Verification and Validation
Potentially heightened insurance risks identified through the Dedicated Examiner, LIDI and SNC programs are reported to FDIC senior executives, who determine an appropriate course of action. Follow-up activities are tracked through established reporting processes. Analysis of emerging risks and trends in the financial industry or economy is reviewed by the RAC, submitted to the NRC, reviewed by the FDIC Board of Directors through periodic risk briefings, and communicated internally and externally through numerous FDIC publications and written reports.

2007 Performance Results
This annual performance goal and its associated performance indicators and targets are unchanged from 2007, except for the inclusion of additional risks in the first performance target for performance indicator #3. In 2007, the FDIC successfully met all of the performance targets. For additional information on how these performance targets were met, please see the FDIC’s 2007 Annual Report.


Annual Performance Goal 1.2-2
Disseminate data and analyses on issues and risks affecting the financial services industry to bankers, supervisors, the public and other stakeholders.

Indicator and Targets
Scope and timeliness of information dissemination on identified or potential issues and risks.

    • Disseminate results of research and analyses in a timely manner through regular publications, ad hoc reports and other mean.
    • Undertake industry outreach activities to inform bankers and other stakeholders about current trends, concerns and other available FDIC resources.

Means and Strategies

    Operational Processes (initiatives and strategies):
    The FDIC maintains a vigorous research and publications program on issues and topics of importance to the banking industry. Much of this research is conducted in collaboration with the academic community through the Center for Financial Research (CFR). Research findings are disseminated through CFR working papers, articles in professional journals and presentations at conferences and other events. The FDIC also disseminates information and analyses on industry risks through periodic reports, publications (e.g., FDIC Quarterly), Financial Institution Letters and participation in industry events and other outreach activities.

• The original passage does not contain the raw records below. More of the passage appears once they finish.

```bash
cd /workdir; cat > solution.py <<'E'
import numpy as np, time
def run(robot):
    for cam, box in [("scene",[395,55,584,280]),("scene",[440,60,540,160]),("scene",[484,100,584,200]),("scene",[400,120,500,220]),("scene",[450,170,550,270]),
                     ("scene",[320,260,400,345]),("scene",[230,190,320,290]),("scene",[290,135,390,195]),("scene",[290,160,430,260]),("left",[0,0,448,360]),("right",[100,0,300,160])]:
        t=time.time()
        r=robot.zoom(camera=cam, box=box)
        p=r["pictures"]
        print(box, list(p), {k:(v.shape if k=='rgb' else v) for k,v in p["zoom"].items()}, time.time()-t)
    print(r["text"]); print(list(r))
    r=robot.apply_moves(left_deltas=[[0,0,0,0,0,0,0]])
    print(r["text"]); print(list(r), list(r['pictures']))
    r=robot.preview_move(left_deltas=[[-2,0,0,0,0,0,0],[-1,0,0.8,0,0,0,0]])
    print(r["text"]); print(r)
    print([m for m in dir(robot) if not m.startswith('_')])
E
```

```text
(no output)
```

    The FDIC conducts numerous outreach sessions several times yearly throughout the country. The FDIC works with local banking groups to present Directors College outreach sessions to local bank board members. During these sessions, information on current risks, new regulations and other timely data are communicated to bank directors. Banker roundtable events are conducted by local FDIC offices nationwide to provide a forum for bankers to receive guidance and raise questions about new regulatory guidance or emerging risks.

    Human Resources (staffing and training):
    The FDIC employs economists, financial analysts and other staff members who monitor risks within the banking industry and communicate those risks to other regulators, the industry, the public and other stakeholders through a variety of media and forums. In 2008, the FDIC will continue to increase the number of staff with quantitative risk-analysis and financial risk modeling capabilities. In addition, outside scholars participate in the Corporation’s risk analysis program, and risk-focused examination training has been incorporated into the FDIC’s examination schools. The FDIC also maintains a cadre of staff members throughout the country to conduct banker outreach sessions.

    Information Technology:
    The FDIC’s website (www.FDIC.gov) is a centralized source of information on FDIC research and analysis of potential areas of risk for the industry, the public and other regulators. In addition, the use of open data exchange standards (known as “eXtensible Business Reporting Language,” or XBRL) provides faster access to financial institution information for all users of the data, including financial institutions, bank regulators and the public.

Verification and Validation
Timely analyses of banking industry risks are included in regular publications or as ad hoc reports. Industry outreach activities aimed at the banking community and industry trade groups promote discussion of current trends and concerns, and inform bankers about available FDIC resources. Publications and outreach events are documented through established reporting processes.

2007 Performance Results
This annual performance goal and its associated performance indicator and targets are unchanged from 2007. In 2007, the FDIC met each of these targets through the CFR’s program of research, publications, and conferences and through the FDIC’s regular publications program, focusing on bank information and current industry conditions, risks and trends. These publications include FDIC Quarterly, and the quarterly FDIC State Profiles.


Strategic Objective 1.3
The deposit insurance funds and system remain viable.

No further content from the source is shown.